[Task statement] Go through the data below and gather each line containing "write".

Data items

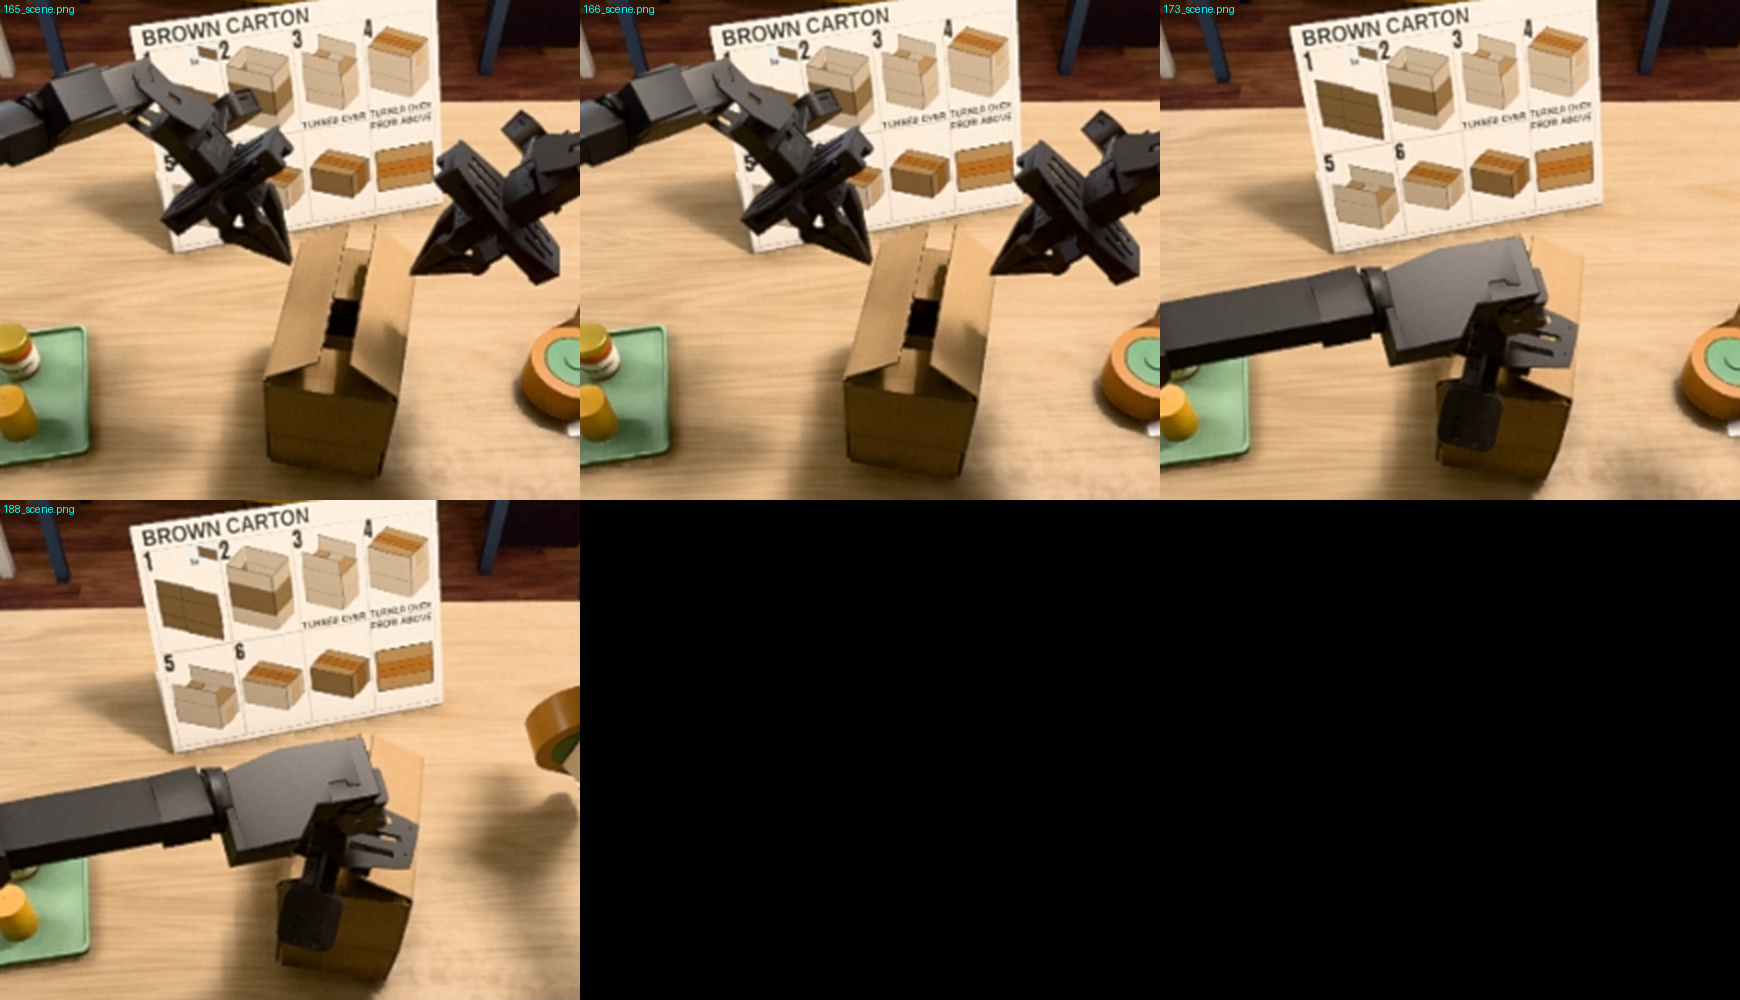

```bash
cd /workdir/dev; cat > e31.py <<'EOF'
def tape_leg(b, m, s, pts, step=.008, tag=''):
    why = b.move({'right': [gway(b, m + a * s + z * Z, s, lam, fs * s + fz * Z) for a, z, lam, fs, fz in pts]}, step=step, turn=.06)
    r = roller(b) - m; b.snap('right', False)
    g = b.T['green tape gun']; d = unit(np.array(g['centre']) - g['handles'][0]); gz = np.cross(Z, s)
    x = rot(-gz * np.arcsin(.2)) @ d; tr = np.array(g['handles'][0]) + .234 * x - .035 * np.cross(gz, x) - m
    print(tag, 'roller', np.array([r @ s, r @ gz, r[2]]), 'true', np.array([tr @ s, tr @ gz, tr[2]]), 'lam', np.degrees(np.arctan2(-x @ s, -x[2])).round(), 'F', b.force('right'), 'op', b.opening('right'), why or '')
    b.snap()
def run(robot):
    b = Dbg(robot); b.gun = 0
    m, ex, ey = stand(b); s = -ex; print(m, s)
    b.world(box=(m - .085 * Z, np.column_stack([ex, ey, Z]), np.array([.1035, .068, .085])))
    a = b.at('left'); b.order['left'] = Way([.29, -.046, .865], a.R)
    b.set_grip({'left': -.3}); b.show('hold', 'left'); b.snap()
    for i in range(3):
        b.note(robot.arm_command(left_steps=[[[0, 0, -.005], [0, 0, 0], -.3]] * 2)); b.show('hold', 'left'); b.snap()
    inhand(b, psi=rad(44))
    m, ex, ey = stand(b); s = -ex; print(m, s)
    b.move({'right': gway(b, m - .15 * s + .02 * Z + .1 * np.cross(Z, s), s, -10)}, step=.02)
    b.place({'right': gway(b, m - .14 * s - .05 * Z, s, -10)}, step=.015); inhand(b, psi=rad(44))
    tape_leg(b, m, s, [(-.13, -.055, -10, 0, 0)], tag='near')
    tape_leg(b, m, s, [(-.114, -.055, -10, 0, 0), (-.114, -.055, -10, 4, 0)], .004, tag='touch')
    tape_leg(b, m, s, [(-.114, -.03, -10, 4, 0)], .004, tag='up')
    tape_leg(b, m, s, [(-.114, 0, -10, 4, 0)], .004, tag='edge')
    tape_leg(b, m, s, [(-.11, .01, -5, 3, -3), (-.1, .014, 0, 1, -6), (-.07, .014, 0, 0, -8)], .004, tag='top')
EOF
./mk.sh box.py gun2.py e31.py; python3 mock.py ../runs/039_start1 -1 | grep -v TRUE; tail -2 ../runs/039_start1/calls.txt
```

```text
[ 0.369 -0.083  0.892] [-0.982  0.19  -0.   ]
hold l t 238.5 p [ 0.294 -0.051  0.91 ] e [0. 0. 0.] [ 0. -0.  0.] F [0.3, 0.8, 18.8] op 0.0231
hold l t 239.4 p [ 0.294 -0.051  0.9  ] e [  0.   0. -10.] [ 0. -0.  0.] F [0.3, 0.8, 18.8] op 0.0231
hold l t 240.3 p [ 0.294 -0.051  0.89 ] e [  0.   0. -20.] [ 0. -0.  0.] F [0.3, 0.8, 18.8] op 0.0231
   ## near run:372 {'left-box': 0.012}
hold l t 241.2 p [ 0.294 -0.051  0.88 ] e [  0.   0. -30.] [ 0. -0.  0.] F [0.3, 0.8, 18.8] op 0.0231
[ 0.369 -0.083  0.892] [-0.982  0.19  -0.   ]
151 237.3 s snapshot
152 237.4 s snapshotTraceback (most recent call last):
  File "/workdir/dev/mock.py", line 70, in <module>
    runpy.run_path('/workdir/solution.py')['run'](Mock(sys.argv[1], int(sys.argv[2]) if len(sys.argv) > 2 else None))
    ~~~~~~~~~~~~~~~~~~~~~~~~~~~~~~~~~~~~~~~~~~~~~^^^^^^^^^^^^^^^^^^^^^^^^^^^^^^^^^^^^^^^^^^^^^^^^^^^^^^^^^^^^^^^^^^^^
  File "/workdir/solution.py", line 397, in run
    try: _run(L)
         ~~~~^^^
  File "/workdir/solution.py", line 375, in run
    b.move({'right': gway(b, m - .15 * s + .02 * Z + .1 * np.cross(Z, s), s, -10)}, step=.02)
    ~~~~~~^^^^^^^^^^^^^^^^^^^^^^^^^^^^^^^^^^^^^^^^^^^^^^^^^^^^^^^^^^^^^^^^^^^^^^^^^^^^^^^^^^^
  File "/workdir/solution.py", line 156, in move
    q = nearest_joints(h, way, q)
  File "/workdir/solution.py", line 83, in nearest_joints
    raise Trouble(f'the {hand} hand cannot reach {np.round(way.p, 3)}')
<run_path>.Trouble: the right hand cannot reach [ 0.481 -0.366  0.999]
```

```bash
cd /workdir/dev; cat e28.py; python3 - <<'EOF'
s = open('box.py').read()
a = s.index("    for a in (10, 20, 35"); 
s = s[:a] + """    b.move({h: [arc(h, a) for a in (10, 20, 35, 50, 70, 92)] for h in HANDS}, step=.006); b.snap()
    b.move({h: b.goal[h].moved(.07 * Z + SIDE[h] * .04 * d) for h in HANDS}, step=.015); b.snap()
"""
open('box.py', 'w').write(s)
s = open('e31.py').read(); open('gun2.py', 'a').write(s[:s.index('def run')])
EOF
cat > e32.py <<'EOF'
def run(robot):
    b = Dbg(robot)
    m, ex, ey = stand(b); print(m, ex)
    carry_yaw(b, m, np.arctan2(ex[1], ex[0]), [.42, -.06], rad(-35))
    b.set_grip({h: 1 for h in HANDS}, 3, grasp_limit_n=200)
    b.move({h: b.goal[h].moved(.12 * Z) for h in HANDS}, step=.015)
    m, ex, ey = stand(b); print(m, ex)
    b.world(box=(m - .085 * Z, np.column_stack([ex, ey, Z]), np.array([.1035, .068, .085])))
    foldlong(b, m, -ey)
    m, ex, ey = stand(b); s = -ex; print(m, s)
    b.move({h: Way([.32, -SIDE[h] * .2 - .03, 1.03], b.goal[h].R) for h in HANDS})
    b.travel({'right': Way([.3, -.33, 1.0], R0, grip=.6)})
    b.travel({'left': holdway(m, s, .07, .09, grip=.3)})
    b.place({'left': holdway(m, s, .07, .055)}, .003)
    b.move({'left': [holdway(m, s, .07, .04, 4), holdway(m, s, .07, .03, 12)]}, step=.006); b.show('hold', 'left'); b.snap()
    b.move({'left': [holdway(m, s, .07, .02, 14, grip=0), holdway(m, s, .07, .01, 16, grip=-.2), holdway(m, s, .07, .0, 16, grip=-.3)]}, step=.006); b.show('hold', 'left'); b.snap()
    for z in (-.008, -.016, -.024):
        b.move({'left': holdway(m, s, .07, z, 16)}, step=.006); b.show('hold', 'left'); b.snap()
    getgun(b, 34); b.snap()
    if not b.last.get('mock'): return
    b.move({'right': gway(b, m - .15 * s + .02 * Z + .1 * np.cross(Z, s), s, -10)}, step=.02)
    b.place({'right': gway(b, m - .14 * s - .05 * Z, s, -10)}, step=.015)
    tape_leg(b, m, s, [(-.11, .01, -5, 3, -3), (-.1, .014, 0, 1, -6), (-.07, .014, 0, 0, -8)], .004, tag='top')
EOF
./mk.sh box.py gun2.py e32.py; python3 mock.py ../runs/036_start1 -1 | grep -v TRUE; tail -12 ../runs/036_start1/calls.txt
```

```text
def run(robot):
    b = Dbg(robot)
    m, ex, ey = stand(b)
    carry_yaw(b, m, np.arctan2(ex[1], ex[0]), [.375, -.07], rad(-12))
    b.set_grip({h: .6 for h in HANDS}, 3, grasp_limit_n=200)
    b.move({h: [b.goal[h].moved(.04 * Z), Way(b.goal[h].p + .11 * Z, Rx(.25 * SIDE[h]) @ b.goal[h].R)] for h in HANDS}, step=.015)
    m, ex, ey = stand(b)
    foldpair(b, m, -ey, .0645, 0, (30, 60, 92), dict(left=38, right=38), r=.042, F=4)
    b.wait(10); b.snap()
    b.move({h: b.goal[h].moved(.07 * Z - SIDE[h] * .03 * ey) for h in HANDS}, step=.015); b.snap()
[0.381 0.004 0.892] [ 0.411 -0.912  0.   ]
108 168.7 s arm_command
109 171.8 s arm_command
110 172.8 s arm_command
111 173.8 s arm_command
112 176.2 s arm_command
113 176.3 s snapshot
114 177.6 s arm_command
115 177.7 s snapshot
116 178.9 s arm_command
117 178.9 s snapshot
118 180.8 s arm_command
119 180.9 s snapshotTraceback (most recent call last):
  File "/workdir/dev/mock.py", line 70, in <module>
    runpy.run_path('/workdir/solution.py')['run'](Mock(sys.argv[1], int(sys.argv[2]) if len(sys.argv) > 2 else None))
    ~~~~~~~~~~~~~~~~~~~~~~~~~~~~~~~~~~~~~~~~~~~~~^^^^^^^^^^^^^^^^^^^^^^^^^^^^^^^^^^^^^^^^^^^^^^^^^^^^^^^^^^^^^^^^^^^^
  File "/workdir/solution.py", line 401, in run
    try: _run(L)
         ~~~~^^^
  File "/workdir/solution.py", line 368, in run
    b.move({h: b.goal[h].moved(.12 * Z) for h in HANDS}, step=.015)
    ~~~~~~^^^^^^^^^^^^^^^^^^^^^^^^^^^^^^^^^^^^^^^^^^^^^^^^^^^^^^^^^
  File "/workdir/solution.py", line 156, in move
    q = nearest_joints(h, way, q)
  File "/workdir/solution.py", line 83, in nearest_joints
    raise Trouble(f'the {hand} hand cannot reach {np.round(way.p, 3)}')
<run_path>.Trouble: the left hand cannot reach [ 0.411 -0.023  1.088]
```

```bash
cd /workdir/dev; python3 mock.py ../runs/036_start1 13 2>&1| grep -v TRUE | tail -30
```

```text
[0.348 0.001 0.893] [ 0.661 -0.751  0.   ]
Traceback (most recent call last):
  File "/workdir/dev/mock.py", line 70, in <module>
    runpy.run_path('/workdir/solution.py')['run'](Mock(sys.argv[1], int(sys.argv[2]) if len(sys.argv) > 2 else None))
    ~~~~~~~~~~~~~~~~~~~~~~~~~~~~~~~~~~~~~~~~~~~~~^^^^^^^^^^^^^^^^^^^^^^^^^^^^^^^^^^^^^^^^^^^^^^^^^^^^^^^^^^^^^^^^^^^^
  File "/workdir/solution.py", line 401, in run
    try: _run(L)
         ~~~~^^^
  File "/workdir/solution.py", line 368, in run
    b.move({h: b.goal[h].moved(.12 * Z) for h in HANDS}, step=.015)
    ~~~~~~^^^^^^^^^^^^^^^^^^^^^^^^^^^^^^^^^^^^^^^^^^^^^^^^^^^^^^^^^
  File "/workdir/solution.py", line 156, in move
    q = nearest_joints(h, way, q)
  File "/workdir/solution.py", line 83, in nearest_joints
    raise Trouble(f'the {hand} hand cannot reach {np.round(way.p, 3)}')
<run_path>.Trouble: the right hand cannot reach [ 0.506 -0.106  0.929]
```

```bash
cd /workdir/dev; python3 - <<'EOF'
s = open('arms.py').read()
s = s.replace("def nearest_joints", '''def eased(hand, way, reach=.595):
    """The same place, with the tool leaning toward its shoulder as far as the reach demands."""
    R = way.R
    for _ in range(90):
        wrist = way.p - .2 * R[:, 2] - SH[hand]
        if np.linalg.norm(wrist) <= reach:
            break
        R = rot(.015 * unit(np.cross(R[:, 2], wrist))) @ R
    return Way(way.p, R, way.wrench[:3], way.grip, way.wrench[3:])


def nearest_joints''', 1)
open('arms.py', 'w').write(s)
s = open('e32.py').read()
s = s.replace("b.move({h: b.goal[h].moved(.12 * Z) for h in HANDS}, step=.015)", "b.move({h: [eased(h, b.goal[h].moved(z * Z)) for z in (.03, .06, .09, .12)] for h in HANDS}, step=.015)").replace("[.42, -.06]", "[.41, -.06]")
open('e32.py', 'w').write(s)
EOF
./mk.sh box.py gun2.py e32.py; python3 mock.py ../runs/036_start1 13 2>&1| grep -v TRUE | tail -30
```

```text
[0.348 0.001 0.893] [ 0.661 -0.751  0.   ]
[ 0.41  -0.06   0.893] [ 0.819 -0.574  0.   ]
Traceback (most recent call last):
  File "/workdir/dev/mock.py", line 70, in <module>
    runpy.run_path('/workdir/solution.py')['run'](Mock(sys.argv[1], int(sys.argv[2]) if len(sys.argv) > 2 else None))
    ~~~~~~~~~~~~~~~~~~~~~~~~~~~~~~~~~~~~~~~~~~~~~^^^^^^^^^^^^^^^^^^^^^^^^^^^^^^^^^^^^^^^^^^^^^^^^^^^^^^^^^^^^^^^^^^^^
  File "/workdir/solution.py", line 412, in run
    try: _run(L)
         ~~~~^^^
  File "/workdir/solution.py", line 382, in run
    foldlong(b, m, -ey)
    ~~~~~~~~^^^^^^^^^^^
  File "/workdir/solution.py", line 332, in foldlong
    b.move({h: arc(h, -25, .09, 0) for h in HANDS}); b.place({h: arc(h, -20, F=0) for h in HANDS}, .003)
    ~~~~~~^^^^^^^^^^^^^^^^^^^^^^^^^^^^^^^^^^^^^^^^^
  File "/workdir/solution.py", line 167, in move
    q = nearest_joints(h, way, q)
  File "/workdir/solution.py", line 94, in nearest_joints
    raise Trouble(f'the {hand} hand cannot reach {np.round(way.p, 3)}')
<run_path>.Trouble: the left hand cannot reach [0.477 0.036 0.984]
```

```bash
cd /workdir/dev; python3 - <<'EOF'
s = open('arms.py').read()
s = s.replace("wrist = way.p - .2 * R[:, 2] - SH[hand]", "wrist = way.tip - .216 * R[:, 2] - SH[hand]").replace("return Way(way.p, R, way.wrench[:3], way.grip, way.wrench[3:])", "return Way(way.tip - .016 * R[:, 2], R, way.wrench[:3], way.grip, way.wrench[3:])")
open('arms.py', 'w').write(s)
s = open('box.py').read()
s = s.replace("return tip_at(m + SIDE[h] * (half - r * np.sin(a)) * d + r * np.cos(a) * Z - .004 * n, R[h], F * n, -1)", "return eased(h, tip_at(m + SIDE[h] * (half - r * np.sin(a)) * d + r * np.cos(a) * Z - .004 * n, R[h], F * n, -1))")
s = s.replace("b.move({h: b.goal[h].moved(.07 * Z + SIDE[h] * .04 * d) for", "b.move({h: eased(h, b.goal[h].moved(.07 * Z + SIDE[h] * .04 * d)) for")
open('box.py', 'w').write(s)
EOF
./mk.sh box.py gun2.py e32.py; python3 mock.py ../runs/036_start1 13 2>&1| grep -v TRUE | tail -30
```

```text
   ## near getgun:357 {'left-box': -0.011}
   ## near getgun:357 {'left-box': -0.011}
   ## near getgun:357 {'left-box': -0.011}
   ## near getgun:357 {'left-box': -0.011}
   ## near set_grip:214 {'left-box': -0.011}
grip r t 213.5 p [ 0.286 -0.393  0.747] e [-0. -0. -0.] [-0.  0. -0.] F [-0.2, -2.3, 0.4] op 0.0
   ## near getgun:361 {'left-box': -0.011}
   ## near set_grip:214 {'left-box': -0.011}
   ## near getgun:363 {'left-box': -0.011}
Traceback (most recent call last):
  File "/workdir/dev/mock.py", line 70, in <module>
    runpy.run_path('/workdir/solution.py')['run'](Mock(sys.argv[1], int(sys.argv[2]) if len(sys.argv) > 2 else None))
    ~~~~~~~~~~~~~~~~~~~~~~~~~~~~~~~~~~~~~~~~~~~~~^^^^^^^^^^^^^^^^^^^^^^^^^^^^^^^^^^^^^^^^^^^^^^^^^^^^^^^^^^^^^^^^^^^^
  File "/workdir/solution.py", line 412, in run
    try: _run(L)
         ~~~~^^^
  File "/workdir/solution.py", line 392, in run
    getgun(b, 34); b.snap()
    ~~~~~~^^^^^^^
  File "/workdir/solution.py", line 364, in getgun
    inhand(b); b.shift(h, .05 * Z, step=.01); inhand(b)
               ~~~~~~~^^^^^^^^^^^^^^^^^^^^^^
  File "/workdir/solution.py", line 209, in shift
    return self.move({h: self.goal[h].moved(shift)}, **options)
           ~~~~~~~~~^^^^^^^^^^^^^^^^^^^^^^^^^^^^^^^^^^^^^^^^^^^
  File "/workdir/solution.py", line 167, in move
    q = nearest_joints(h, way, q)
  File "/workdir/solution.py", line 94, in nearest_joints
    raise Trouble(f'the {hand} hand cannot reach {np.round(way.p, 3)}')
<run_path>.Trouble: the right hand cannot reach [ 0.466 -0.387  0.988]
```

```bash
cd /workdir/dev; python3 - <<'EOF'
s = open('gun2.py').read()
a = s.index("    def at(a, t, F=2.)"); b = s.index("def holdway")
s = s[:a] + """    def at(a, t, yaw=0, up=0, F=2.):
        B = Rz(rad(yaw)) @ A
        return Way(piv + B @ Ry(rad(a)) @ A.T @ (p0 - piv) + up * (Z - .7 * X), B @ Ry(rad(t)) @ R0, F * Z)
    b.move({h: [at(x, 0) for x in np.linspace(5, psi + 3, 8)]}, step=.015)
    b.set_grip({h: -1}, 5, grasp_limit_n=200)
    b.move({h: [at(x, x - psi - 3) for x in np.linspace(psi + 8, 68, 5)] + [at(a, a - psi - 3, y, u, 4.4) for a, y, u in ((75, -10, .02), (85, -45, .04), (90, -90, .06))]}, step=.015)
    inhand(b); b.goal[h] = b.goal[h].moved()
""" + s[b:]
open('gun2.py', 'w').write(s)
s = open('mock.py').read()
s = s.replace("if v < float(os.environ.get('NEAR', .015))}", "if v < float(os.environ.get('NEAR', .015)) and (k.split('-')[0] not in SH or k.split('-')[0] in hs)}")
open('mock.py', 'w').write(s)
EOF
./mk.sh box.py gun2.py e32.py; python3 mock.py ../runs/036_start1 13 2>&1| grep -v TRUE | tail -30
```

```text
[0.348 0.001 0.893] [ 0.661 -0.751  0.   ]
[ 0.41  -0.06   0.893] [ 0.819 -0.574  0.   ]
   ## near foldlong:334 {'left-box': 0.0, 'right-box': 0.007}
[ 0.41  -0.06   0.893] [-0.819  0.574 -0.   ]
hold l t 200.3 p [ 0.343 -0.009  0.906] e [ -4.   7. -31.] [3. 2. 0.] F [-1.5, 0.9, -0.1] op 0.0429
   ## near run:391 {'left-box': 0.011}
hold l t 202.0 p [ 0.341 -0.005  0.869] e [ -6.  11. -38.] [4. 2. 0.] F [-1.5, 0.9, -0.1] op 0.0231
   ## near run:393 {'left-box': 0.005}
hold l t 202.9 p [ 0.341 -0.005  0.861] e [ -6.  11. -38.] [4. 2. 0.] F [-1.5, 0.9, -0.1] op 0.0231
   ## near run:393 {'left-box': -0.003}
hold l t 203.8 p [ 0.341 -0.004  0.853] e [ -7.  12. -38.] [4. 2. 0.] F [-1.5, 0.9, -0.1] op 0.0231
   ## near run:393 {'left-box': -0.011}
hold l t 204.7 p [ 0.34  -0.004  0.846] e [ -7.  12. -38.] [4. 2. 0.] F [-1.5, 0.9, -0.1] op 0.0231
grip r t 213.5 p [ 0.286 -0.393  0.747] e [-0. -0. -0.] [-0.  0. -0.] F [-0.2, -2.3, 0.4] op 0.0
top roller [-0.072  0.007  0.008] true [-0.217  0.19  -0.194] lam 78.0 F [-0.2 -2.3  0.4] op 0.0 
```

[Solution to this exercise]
open('box.py', 'w').write(s)
s = open('e31.py').read(); open('gun2.py', 'a').write(s[:s.index('def run')])
open('arms.py', 'w').write(s)
open('e32.py', 'w').write(s)
open('arms.py', 'w').write(s)
open('box.py', 'w').write(s)
open('gun2.py', 'w').write(s)
open('mock.py', 'w').write(s)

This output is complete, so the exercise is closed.